The Village considers hospitalization a "failure" on its part, Long says. The agency doesn't like to see people decline to that point.

Patients who find places in such expanded-service programs often turn their lives around--or at least stop their skids into homelessness and psychosis. The jobs they get are often entry-level clerical and service industry positions, but they get people back into the swing of working.

"They never gave up on me," said Jay Hill, 36, who was a 98-pound panhandler with a ferocious drug problem when he joined the Village 10 years ago. Village employees repeatedly sought him out as he begged on the streets, and urged him to get into a drug treatment program.

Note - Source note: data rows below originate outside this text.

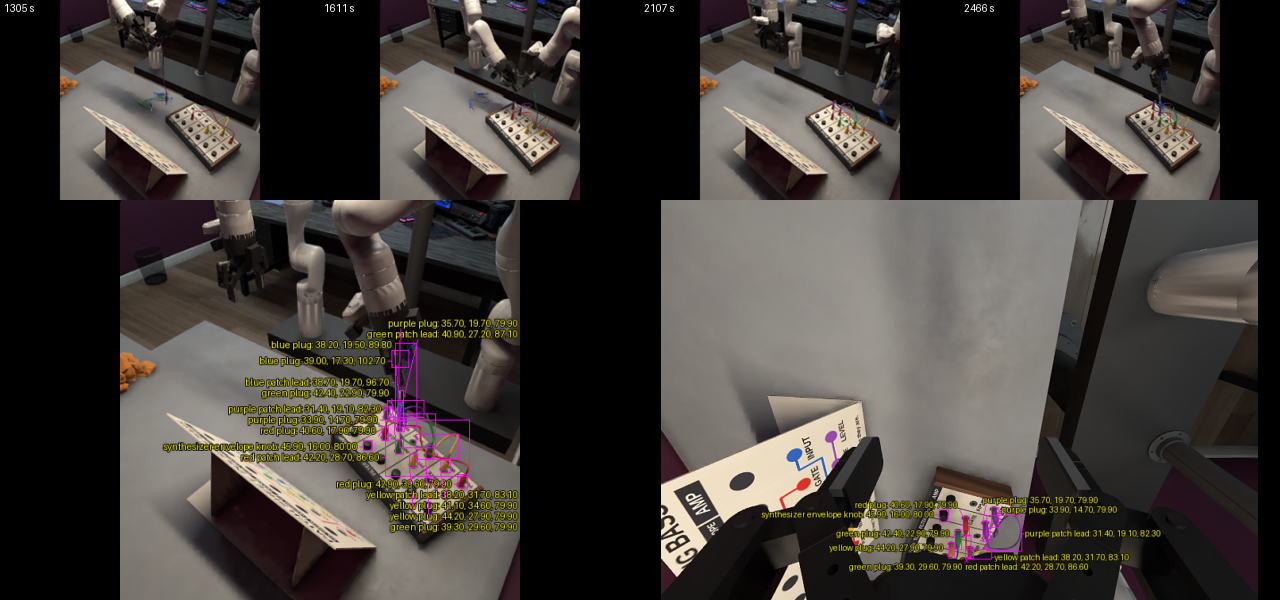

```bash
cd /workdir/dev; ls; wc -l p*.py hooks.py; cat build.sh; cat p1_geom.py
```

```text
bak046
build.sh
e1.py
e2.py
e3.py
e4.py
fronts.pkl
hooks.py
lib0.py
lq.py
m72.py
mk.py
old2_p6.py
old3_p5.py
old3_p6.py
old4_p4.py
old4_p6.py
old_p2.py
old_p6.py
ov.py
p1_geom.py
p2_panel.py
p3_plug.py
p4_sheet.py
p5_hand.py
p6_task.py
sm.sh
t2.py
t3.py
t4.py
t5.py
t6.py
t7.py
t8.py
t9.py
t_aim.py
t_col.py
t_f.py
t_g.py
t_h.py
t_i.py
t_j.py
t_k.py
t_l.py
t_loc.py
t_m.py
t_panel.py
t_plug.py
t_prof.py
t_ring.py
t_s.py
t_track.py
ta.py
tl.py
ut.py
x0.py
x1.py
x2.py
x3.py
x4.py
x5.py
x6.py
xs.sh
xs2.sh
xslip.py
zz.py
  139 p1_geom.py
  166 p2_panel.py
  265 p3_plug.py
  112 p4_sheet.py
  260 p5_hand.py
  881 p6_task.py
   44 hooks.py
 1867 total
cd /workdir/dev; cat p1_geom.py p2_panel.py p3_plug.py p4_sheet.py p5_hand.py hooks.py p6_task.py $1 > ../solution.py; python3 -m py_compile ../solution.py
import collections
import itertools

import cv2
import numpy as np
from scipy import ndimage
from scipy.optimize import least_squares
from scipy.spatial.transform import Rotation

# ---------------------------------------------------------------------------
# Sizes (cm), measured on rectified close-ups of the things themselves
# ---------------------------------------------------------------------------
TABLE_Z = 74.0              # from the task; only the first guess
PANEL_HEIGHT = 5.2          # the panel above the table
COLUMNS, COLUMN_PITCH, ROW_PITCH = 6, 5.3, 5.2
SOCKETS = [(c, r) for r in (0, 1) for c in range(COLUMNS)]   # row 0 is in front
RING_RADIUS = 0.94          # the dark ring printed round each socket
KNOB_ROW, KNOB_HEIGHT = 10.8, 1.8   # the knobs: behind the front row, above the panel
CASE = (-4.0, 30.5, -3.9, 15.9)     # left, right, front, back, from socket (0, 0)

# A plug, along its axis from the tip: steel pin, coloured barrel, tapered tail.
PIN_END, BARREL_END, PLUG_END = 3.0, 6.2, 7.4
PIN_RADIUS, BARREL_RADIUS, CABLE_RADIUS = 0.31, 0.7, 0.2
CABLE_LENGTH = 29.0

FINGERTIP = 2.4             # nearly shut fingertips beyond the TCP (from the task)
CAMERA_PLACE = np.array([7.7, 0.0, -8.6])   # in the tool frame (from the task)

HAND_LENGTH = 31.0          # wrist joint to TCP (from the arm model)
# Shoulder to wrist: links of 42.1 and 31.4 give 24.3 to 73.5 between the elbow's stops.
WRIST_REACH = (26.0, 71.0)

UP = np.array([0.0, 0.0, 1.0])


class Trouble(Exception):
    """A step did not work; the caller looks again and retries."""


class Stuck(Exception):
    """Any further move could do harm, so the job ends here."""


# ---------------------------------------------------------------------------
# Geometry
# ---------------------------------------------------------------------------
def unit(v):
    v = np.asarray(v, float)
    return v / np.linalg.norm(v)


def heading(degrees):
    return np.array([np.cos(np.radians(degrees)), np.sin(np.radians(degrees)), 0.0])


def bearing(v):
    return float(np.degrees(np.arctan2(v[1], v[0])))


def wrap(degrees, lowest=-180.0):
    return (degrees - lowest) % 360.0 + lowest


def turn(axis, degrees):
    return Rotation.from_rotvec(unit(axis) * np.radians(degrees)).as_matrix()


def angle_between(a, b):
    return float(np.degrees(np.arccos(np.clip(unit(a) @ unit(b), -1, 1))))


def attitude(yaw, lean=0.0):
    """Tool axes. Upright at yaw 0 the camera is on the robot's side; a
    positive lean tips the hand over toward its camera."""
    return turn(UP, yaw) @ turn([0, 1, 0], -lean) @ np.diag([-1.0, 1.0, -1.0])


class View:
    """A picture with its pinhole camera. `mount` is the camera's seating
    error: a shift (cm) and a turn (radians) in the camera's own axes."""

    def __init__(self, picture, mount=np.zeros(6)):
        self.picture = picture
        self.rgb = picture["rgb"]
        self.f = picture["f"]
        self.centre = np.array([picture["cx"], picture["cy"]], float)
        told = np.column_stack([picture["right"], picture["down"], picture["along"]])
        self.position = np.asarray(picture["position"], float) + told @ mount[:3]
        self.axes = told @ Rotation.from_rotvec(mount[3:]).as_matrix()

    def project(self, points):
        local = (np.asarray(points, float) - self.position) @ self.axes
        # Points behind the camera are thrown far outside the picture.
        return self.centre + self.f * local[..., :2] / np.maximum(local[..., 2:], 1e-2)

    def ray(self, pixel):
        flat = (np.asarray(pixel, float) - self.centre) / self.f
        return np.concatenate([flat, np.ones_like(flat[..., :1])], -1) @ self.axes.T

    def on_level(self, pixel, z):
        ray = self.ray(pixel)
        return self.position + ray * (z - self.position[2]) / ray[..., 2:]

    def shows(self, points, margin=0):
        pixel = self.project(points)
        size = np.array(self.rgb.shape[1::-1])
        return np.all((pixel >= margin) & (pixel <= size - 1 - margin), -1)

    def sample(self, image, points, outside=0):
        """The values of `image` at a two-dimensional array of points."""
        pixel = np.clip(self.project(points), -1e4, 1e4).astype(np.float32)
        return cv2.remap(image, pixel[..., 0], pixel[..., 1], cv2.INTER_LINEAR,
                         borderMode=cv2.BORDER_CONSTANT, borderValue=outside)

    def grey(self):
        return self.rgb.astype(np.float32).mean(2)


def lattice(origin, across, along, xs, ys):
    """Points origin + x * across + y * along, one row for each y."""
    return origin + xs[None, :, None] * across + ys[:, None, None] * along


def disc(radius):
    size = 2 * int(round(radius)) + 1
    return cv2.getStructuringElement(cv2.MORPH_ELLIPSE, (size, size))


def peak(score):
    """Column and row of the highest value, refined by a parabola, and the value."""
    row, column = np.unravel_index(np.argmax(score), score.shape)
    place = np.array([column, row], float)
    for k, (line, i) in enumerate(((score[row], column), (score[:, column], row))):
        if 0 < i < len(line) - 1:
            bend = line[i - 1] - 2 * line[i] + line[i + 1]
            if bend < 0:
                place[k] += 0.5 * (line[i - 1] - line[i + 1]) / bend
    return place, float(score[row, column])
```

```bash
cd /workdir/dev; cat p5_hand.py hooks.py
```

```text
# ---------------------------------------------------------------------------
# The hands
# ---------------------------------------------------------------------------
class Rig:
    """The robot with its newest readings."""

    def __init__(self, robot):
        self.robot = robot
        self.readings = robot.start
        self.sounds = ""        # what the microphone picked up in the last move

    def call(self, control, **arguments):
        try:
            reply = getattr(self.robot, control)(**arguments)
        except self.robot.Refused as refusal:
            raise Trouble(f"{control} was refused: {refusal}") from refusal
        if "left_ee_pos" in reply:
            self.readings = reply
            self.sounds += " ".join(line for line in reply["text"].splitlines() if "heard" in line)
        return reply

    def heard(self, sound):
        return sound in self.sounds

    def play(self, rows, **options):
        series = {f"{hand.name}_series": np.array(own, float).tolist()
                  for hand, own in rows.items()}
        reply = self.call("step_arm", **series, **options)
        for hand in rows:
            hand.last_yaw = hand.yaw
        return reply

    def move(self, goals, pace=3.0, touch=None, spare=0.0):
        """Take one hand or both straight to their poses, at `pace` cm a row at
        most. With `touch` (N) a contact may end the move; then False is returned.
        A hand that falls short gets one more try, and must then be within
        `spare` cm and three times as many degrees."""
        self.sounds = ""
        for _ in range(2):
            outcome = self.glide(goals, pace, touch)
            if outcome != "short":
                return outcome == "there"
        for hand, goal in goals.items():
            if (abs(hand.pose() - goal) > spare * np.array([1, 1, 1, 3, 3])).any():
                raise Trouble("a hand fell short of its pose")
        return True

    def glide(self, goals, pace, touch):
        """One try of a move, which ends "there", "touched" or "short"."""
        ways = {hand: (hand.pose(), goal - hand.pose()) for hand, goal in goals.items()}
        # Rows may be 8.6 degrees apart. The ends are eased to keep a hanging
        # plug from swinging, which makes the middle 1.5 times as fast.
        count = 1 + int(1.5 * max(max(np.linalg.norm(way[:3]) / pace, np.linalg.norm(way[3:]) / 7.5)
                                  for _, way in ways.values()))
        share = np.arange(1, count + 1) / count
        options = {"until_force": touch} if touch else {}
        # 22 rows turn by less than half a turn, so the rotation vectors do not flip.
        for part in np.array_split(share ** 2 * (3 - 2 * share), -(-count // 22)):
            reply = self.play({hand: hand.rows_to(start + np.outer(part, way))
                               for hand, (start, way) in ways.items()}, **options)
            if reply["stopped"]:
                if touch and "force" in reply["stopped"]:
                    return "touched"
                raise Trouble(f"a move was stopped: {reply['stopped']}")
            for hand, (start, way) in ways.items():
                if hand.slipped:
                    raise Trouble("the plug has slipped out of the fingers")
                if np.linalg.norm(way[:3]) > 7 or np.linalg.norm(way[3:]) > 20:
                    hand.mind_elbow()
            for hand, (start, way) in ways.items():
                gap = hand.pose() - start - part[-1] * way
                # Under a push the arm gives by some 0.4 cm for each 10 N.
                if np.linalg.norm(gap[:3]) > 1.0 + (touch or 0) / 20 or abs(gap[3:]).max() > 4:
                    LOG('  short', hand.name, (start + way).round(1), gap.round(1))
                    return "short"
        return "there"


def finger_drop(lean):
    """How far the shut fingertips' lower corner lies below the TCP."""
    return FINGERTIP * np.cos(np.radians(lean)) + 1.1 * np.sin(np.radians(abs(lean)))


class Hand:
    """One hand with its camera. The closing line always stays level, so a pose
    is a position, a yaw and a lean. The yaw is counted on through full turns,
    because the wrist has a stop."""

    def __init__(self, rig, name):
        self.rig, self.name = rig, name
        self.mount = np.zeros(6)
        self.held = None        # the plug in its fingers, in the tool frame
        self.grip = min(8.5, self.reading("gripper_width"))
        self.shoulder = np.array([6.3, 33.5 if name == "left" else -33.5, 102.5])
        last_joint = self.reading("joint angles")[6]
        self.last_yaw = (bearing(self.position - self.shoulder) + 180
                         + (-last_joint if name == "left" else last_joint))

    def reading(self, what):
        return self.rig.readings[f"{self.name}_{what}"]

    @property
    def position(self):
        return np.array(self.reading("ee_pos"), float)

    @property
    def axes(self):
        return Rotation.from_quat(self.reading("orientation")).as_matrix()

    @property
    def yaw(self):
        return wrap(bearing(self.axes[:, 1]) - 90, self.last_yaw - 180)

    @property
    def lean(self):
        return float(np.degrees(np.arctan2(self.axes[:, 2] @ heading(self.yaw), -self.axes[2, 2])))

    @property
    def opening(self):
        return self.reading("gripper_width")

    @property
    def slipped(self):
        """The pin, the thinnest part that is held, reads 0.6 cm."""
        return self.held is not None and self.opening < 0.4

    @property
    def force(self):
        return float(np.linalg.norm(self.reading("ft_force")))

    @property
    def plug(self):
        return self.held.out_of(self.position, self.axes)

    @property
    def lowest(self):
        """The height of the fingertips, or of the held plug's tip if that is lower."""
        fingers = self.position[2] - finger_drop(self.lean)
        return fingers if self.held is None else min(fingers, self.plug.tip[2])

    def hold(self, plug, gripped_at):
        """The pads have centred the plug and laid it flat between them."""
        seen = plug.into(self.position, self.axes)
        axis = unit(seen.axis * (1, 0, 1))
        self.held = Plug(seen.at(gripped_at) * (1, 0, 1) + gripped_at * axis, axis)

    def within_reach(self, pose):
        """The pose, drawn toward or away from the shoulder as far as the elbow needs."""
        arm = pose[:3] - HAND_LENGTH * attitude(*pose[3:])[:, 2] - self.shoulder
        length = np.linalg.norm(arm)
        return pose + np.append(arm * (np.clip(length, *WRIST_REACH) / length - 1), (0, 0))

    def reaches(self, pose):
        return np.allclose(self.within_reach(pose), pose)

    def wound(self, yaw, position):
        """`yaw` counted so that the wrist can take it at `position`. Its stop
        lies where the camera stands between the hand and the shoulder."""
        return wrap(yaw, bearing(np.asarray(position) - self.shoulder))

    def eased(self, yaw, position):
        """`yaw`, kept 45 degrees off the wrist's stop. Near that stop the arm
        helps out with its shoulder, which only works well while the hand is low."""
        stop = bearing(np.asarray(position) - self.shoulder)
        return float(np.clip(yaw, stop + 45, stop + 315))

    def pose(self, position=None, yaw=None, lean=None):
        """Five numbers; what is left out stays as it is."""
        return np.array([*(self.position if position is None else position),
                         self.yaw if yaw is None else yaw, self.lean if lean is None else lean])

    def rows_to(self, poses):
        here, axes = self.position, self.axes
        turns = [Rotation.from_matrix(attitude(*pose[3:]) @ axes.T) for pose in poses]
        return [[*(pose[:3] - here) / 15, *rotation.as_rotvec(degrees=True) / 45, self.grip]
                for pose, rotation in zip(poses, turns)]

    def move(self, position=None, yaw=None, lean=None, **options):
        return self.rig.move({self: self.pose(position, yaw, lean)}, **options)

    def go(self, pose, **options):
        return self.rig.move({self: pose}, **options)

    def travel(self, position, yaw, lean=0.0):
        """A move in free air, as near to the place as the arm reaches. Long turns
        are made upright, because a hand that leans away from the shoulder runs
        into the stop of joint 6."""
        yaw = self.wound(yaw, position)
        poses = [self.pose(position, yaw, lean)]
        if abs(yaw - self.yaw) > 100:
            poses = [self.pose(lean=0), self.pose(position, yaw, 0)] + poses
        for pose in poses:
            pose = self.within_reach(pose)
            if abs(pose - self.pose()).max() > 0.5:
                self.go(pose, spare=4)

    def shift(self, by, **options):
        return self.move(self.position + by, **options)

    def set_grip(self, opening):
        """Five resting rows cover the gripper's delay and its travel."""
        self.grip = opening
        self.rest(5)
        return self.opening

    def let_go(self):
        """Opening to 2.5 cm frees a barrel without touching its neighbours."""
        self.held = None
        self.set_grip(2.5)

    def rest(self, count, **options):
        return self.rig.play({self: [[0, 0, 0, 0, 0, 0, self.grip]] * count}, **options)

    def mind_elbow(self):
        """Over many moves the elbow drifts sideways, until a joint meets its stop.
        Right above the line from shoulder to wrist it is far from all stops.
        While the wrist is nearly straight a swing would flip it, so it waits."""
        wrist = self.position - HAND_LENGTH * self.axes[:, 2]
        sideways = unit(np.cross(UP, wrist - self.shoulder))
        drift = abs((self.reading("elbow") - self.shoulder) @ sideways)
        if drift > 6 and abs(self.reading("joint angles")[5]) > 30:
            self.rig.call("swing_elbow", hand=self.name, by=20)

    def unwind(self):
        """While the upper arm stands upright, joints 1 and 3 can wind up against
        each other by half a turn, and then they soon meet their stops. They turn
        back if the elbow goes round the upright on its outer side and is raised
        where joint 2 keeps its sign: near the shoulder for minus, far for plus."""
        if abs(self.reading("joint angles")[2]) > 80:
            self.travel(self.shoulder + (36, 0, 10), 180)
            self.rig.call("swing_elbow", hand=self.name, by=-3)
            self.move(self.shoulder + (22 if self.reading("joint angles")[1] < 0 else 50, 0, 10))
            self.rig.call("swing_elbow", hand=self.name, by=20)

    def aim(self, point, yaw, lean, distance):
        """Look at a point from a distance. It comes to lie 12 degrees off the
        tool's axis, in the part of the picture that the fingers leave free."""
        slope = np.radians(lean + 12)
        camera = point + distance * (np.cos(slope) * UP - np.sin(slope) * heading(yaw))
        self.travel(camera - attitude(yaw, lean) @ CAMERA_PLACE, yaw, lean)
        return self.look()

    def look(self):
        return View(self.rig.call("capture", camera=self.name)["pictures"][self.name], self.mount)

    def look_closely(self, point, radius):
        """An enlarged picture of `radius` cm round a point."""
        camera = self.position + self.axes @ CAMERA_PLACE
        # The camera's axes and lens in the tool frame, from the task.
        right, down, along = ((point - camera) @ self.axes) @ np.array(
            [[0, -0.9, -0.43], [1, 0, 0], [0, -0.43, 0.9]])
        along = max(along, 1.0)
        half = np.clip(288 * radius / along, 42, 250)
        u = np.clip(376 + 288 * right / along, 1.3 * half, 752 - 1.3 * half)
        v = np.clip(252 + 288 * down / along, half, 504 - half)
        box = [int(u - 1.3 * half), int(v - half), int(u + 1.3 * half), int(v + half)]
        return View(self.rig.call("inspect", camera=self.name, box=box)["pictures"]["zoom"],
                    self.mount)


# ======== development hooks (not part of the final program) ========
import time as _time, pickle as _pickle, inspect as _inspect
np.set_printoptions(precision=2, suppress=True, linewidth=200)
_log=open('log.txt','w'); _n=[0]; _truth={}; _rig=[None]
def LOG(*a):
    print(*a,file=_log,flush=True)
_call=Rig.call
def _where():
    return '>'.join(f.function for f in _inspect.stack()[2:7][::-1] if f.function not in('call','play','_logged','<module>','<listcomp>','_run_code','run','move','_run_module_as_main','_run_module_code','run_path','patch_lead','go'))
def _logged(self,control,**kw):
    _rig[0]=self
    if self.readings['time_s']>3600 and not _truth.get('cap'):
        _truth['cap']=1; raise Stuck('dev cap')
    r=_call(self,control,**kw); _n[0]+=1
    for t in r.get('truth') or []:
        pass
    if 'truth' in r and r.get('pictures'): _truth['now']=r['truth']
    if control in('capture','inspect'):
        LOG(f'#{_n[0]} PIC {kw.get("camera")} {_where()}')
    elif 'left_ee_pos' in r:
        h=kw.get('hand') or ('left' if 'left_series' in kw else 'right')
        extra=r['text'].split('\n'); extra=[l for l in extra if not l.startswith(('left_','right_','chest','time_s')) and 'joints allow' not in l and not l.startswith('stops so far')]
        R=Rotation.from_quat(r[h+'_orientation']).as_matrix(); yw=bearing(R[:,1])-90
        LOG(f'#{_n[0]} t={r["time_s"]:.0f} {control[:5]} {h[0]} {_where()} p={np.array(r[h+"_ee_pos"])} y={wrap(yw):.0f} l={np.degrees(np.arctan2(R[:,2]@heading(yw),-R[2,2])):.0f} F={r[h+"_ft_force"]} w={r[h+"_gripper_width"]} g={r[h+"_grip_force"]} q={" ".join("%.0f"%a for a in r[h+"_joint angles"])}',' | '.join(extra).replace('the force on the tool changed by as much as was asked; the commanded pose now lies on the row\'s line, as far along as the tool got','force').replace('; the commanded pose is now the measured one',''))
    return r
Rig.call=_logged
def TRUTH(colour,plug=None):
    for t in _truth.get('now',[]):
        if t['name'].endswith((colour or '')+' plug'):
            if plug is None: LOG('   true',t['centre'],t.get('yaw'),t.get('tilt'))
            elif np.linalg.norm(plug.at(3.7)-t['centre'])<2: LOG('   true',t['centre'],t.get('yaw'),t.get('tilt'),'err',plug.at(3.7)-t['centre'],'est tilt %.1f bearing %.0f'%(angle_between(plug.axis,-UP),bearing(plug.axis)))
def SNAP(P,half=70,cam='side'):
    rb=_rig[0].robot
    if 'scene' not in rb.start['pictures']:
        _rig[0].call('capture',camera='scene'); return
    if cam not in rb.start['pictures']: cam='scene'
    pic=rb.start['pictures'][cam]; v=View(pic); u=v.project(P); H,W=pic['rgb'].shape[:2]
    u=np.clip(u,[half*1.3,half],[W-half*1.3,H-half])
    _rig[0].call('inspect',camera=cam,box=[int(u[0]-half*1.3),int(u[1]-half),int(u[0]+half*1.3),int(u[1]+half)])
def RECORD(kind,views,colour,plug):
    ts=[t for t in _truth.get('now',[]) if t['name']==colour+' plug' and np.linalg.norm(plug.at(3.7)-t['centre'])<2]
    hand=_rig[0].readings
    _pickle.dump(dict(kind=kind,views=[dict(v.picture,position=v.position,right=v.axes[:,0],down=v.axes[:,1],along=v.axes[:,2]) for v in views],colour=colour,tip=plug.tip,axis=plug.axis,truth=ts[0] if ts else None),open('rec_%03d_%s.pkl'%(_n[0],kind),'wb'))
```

Now he's eight years clean, living in a group home that doesn't allow drugs or alcohol use. He's taking psychiatric medications for his illness, a condition that combines symptoms of schizophrenia and bipolar disorder. And he's been working on and off, first at the Village office, later at a Target store and as a stock clerk for the Air Force.

The Village doesn't work for everyone--"we're not perfect," said Long--but it has an impressive record.

In October, for example, 63% of the 276 clients lived independently in housing around the community. Most of the rest were in board-and-care homes or with their families. A quarter were employed. Ten percent were in school. About 2% were homeless or incarcerated and just over 3% were hospitalized.